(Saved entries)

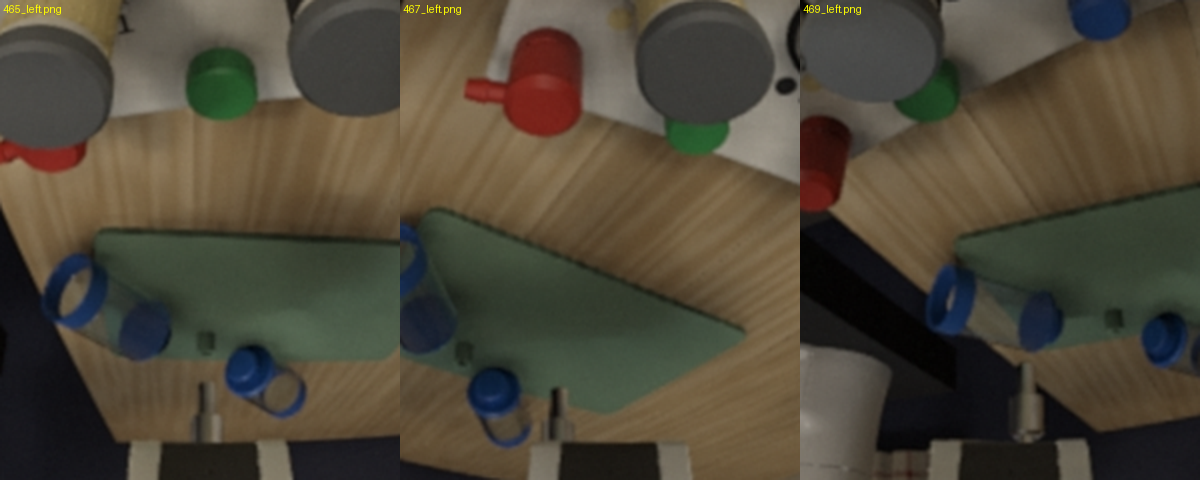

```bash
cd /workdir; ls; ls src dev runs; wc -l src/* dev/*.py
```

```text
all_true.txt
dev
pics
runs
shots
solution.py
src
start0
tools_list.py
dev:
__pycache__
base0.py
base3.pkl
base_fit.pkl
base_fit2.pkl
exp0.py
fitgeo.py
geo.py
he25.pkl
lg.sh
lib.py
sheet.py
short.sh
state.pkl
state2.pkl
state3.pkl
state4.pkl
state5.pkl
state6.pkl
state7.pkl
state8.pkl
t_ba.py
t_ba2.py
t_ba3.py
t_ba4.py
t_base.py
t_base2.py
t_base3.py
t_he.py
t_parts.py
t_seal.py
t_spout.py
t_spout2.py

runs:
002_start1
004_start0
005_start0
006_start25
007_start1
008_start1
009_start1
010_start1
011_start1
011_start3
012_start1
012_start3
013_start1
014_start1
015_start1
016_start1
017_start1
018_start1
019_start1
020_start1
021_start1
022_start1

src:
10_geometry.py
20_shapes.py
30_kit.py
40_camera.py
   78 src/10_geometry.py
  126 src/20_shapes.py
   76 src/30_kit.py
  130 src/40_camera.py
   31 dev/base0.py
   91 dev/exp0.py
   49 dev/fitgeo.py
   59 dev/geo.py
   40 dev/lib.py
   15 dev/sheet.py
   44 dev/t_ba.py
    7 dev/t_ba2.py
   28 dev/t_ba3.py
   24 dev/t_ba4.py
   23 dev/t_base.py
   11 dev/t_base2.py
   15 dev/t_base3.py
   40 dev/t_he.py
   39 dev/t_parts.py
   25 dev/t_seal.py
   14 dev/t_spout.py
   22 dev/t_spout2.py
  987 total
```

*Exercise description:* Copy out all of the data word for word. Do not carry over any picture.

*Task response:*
```bash
cd /workdir; ls; ls src dev runs; wc -l src/* dev/*.py
```

```text
all_true.txt
dev
pics
runs
shots
solution.py
src
start0
tools_list.py
dev:
__pycache__
base0.py
base3.pkl
base_fit.pkl
base_fit2.pkl
exp0.py
fitgeo.py
geo.py
he25.pkl
lg.sh
lib.py
sheet.py
short.sh
state.pkl
state2.pkl
state3.pkl
state4.pkl
state5.pkl
state6.pkl
state7.pkl
state8.pkl
t_ba.py
t_ba2.py
t_ba3.py
t_ba4.py
t_base.py
t_base2.py
t_base3.py
t_he.py
t_parts.py
t_seal.py
t_spout.py
t_spout2.py

runs:
002_start1
004_start0
005_start0
006_start25
007_start1
008_start1
009_start1
010_start1
011_start1
011_start3
012_start1
012_start3
013_start1
014_start1
015_start1
016_start1
017_start1
018_start1
019_start1
020_start1
021_start1
022_start1

src:
10_geometry.py
20_shapes.py
30_kit.py
40_camera.py
   78 src/10_geometry.py
  126 src/20_shapes.py
   76 src/30_kit.py
  130 src/40_camera.py
   31 dev/base0.py
   91 dev/exp0.py
   49 dev/fitgeo.py
   59 dev/geo.py
   40 dev/lib.py
   15 dev/sheet.py
   44 dev/t_ba.py
    7 dev/t_ba2.py
   28 dev/t_ba3.py
   24 dev/t_ba4.py
   23 dev/t_base.py
   11 dev/t_base2.py
   15 dev/t_base3.py
   40 dev/t_he.py
   39 dev/t_parts.py
   25 dev/t_seal.py
   14 dev/t_spout.py
   22 dev/t_spout2.py
  987 total
```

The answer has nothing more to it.